From the very first, we know Norman (Marvin W. Schwartz) is a true New Yorker. With the look a cross between a frenzied Albert Einstein and the cemetery ghoul from Night of the Living Dead, Norman bursts on screen with a humble vitality, hopping in and out of old tires and skipping rocks into the river across shore from the NYC landscape. Director Oddo keeps us within the untouristed sections of New York, capturing the pre-Guiliani clean up Times Square campaign that his 12-minute short film Times Square "change" deals with. (This award-winning short is included among the DVD extras)
With Oddo's choice of black and white, he keeps you off kilter, bluntly establishing the grind of back alleys and drabness of the buildings. Bring on Norman's first stand-up routine, one of many suffering chats he devotes to Jack the ripper, immortality and serial killers, the only subjects he discusses in the entire film.
A quick switch has Norman delivering his innate charm to get invited into others' homes. With his walking cane and Casablanca hat, he's swiftly inside and bludgeoning a man into submission until he can produce a long dagger from within the cane. Concluding his death dance, he offers a flourishing stage bow to imaginary applause.
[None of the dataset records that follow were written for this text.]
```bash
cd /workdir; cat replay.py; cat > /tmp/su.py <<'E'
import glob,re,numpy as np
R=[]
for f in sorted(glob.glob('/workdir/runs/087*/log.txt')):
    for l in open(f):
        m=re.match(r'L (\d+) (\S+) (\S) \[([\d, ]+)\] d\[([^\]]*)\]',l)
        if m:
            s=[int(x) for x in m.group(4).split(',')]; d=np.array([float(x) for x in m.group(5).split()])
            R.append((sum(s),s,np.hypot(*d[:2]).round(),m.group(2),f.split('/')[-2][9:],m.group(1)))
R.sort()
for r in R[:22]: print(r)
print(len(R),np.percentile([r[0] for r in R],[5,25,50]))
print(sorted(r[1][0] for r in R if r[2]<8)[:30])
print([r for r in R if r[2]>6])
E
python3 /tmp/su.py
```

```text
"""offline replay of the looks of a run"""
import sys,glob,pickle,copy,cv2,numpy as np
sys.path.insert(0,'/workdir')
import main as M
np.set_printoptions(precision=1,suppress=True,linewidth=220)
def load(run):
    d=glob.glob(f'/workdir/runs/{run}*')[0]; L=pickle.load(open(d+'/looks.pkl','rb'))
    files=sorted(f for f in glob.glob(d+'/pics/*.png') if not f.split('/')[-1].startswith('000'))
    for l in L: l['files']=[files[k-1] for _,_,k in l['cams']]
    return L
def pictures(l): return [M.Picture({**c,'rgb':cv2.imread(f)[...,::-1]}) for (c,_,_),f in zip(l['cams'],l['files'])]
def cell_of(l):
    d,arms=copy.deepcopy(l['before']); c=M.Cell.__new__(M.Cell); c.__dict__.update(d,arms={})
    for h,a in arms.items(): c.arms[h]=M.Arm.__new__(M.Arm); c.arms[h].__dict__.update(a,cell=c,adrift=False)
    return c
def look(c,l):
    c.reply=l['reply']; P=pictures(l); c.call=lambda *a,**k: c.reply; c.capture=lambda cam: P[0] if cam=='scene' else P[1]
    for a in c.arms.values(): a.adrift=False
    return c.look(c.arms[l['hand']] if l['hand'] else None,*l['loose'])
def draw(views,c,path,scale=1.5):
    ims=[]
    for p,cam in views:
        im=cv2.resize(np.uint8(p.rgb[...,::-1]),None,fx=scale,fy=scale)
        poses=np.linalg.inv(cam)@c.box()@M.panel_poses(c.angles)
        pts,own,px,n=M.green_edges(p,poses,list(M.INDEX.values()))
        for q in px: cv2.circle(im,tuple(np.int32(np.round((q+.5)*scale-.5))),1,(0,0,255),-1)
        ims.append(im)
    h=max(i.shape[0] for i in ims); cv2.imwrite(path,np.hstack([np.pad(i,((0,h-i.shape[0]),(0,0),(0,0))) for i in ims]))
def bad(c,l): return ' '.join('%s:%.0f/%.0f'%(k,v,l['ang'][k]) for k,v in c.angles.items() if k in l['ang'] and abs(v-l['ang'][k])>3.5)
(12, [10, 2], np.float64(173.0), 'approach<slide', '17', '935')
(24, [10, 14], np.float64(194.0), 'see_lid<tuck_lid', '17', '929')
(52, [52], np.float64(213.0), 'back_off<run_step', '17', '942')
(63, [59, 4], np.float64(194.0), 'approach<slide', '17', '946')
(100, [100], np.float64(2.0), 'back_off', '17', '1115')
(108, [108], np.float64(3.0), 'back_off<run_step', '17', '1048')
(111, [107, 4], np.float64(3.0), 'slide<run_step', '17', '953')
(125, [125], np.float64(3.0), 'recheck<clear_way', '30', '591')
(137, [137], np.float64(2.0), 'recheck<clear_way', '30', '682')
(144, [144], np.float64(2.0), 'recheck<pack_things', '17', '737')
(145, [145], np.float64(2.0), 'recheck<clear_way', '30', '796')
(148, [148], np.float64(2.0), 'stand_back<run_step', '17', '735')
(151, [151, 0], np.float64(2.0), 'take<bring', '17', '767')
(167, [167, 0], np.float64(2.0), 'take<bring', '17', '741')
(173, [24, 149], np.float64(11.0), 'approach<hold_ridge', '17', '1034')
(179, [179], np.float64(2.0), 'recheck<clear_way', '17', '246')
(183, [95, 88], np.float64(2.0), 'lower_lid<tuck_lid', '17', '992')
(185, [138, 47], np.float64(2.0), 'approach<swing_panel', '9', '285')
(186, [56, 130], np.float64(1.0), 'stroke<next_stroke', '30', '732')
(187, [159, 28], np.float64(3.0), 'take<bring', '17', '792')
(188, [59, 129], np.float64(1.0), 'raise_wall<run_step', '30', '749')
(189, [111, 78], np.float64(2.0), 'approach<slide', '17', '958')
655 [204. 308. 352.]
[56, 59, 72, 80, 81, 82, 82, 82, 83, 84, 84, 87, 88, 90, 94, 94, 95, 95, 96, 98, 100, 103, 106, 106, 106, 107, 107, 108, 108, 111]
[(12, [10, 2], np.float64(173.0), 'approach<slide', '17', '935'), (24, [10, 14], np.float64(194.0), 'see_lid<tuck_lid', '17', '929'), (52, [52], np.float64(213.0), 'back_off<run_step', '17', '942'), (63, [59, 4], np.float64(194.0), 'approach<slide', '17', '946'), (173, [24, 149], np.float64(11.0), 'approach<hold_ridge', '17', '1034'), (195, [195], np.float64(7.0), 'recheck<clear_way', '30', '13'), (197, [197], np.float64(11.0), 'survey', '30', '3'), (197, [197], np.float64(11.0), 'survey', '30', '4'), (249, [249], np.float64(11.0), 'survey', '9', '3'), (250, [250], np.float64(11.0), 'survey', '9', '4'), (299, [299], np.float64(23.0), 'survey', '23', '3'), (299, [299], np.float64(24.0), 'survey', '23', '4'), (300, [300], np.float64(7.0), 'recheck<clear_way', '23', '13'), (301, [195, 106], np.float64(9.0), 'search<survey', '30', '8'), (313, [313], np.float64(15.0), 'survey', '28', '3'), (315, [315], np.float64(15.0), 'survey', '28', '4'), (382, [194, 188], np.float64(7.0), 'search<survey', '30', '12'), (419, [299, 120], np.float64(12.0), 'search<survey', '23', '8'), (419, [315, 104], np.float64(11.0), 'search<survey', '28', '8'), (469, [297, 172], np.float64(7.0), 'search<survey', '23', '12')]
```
This routine is repeated, the only change being the choice of a mop handle as his death bludgeon.
Director Oddo cements the viewer's confusion over Norman's act by having young comic Bill (a very funny Bill Santiago) performing funny material to real applause before Normans set, to which he talks on the gory effectiveness of different execution styles and his idea to start a death channel, where you can relax at home after a long day at work by watching someone get run over by a car. Dead silence.
Norman keeps killing, switching out methods and weapons, and keeps on rambling. The subtlety comes with Norman's growing disturbance over the lack of news coverage, his inability to understand why his crimes can be swallowed up in the city's underbelly. The story moves in shades of gray, as his ramblings to club patrons and individual friends distort with his despair. Events finally plummet in ways that you both expect and somehow regret.
Norman's undeniably different from the benchmark serial killer profile law enforcement works from. This makes the story seem unbelievable at the onset, but by its end you both understand and believe that he indeed has the killer within him.
At 77 minutes it's short, but with 11 murders it's like a turbulent jaunt over Lake Michigan in a twin prop puddle jumper, abrupt yet lingering, careful yet threatening. Ray Lambs poem, which Norman begs from him to use, seems to say it all.
I hate your guts, I'll crush your nuts, while pain's dotting your eyes I'll smash your head until you're dead, and your bodies covered with flies I hate you with the darkest passion man has ever been able to fashion
Your putrid body was meant for smashing,
But I think you have beautiful eyes.